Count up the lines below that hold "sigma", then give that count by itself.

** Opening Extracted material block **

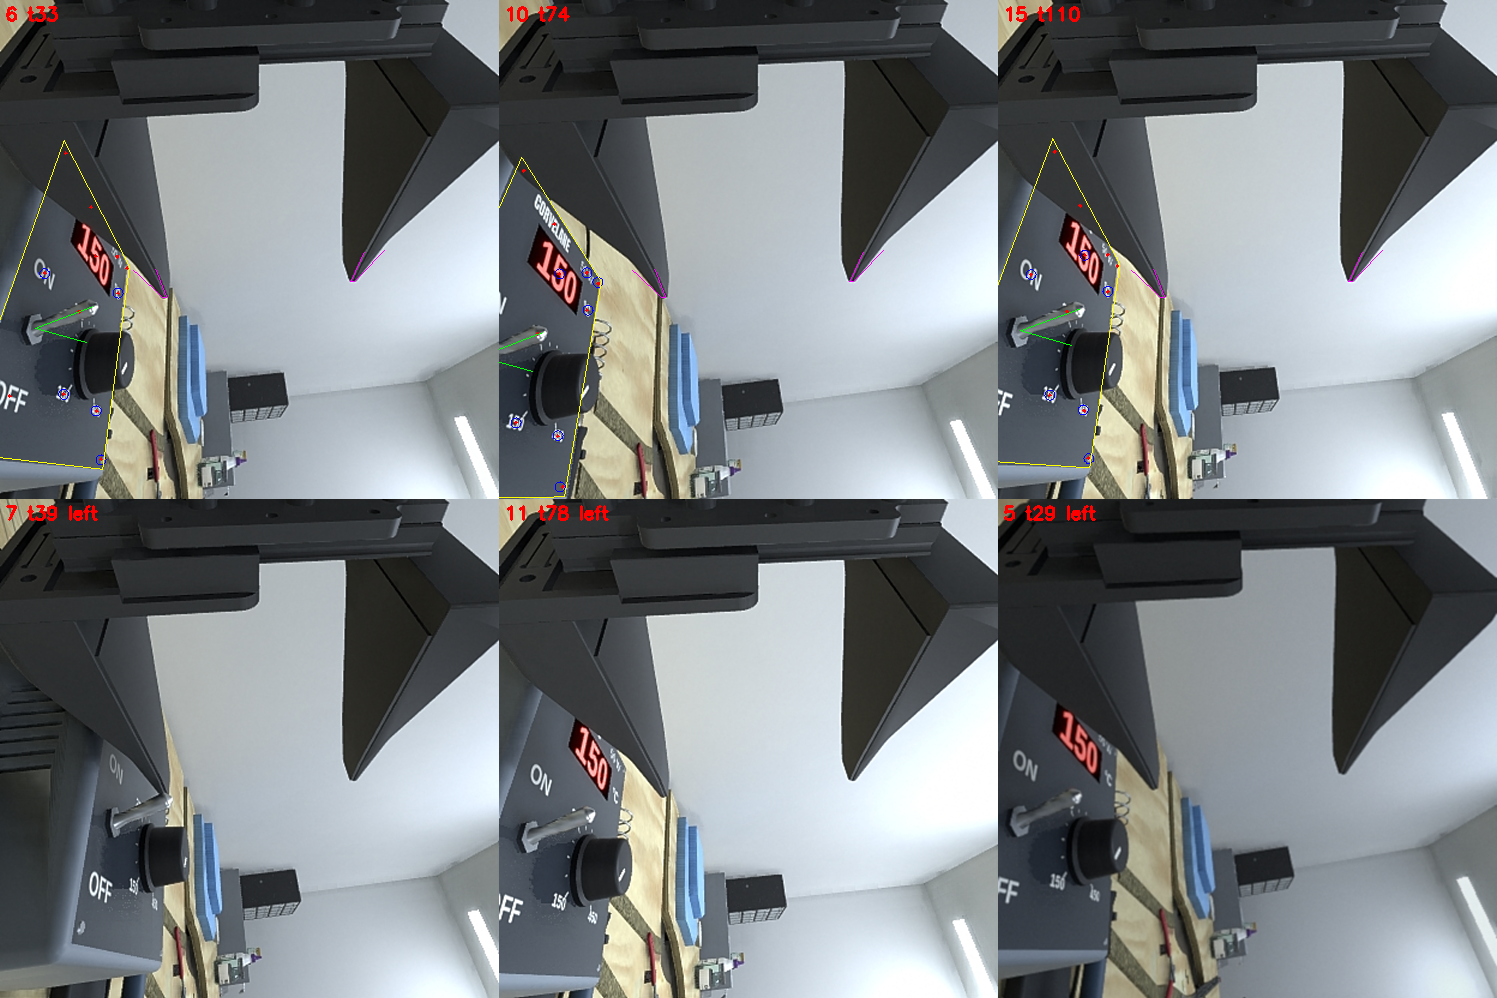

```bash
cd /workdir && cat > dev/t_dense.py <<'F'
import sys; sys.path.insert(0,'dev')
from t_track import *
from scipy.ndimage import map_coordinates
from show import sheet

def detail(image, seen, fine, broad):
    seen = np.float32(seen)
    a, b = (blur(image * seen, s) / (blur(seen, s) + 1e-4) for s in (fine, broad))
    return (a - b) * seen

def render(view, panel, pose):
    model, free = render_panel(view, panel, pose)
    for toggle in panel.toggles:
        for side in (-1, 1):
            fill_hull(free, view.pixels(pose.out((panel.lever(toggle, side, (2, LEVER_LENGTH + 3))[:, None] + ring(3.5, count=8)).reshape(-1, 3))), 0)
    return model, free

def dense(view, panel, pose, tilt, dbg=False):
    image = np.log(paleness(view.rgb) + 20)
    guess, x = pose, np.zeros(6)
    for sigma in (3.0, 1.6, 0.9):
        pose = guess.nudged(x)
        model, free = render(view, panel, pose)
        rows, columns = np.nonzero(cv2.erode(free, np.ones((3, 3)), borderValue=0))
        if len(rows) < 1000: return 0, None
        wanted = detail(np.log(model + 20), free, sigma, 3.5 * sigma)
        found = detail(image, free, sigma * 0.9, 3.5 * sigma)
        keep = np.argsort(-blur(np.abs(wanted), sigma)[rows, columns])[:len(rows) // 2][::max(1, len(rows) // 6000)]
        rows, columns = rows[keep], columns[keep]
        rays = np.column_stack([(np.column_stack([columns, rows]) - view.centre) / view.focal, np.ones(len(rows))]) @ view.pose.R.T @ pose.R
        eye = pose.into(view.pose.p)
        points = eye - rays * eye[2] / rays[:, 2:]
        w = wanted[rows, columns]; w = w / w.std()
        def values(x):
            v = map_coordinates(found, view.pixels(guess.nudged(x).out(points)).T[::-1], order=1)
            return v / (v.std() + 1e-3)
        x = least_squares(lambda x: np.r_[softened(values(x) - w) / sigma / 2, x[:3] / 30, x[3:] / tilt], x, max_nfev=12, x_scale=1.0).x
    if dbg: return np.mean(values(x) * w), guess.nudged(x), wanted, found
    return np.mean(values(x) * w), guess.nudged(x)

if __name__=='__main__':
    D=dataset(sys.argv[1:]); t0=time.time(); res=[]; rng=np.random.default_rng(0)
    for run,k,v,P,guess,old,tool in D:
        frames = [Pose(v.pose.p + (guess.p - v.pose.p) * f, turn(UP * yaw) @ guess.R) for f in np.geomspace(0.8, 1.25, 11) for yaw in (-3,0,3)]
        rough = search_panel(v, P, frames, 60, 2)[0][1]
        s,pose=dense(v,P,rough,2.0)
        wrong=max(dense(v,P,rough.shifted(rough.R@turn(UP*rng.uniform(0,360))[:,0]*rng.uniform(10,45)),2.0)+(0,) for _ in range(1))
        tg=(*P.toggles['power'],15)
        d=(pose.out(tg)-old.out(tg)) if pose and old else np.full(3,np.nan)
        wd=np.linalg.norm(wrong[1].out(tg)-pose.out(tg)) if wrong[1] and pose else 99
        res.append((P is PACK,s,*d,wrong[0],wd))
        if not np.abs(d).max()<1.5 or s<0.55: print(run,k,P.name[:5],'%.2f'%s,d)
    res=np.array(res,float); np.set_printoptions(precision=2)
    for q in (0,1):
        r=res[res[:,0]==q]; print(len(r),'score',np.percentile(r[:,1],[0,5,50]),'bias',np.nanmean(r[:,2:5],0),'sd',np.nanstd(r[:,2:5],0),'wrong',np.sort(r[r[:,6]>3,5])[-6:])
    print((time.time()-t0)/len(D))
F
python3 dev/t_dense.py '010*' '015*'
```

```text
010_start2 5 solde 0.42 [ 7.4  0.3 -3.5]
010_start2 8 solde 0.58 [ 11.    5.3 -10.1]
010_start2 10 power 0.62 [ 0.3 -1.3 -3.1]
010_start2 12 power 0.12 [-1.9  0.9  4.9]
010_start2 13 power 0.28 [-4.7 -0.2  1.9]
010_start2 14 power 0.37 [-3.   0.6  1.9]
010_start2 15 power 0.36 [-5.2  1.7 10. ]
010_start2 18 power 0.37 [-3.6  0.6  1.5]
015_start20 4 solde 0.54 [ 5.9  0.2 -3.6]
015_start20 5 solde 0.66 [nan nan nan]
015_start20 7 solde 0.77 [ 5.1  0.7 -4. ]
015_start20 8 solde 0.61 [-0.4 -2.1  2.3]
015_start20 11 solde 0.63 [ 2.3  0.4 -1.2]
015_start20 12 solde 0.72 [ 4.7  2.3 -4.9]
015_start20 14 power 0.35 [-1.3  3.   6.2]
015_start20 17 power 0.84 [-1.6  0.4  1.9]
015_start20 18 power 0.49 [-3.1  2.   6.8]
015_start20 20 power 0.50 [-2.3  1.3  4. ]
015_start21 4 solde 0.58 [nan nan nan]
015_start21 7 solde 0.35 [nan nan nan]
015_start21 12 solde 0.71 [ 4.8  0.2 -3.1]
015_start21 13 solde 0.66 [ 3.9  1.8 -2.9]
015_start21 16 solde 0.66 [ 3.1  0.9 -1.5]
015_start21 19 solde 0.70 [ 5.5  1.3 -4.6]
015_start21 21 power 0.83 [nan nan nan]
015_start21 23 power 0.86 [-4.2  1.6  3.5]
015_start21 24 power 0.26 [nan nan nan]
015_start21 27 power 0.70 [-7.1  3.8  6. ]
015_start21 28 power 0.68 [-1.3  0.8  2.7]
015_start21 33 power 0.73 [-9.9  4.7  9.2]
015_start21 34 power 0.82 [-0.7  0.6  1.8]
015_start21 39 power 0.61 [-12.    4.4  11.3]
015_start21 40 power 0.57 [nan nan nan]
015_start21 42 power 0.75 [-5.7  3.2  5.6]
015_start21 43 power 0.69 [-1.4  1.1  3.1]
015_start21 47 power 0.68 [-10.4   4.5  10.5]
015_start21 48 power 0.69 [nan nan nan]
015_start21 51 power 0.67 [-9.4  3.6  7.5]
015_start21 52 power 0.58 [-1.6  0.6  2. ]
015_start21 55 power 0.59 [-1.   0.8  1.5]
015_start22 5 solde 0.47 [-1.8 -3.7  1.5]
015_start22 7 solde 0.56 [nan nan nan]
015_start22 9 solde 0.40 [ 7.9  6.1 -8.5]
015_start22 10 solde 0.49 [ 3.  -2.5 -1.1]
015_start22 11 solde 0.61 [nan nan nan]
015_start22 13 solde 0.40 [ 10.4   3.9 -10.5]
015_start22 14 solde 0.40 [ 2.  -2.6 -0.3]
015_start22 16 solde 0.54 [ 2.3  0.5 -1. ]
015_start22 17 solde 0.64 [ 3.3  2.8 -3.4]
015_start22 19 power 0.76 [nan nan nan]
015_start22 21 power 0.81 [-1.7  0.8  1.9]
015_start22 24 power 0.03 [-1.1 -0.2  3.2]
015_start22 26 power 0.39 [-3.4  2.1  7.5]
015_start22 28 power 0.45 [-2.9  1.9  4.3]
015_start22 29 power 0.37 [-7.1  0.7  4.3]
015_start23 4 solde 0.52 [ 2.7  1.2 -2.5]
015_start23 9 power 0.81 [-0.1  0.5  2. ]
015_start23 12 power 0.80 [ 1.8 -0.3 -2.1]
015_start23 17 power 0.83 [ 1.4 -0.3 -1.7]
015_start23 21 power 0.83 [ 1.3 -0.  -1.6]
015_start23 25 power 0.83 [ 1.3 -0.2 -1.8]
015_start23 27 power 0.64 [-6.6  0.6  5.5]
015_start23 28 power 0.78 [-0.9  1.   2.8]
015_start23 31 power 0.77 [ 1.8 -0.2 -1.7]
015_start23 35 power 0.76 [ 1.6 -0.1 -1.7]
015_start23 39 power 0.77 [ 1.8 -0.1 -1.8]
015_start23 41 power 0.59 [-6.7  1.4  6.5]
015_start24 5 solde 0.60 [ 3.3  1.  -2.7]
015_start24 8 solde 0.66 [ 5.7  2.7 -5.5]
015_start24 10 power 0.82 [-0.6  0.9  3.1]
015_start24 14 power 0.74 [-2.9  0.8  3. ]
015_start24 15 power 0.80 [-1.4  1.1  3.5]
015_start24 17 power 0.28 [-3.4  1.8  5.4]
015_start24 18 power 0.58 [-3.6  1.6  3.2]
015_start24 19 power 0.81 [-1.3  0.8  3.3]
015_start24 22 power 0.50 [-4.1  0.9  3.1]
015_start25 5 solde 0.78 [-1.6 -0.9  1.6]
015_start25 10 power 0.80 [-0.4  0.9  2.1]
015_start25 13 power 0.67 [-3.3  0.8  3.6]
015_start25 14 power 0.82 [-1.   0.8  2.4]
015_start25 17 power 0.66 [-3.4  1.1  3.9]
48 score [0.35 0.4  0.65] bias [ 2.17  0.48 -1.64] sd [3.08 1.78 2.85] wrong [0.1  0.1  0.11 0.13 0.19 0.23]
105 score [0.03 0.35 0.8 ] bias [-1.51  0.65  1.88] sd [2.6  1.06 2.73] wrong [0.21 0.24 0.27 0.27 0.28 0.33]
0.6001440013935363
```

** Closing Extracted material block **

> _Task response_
5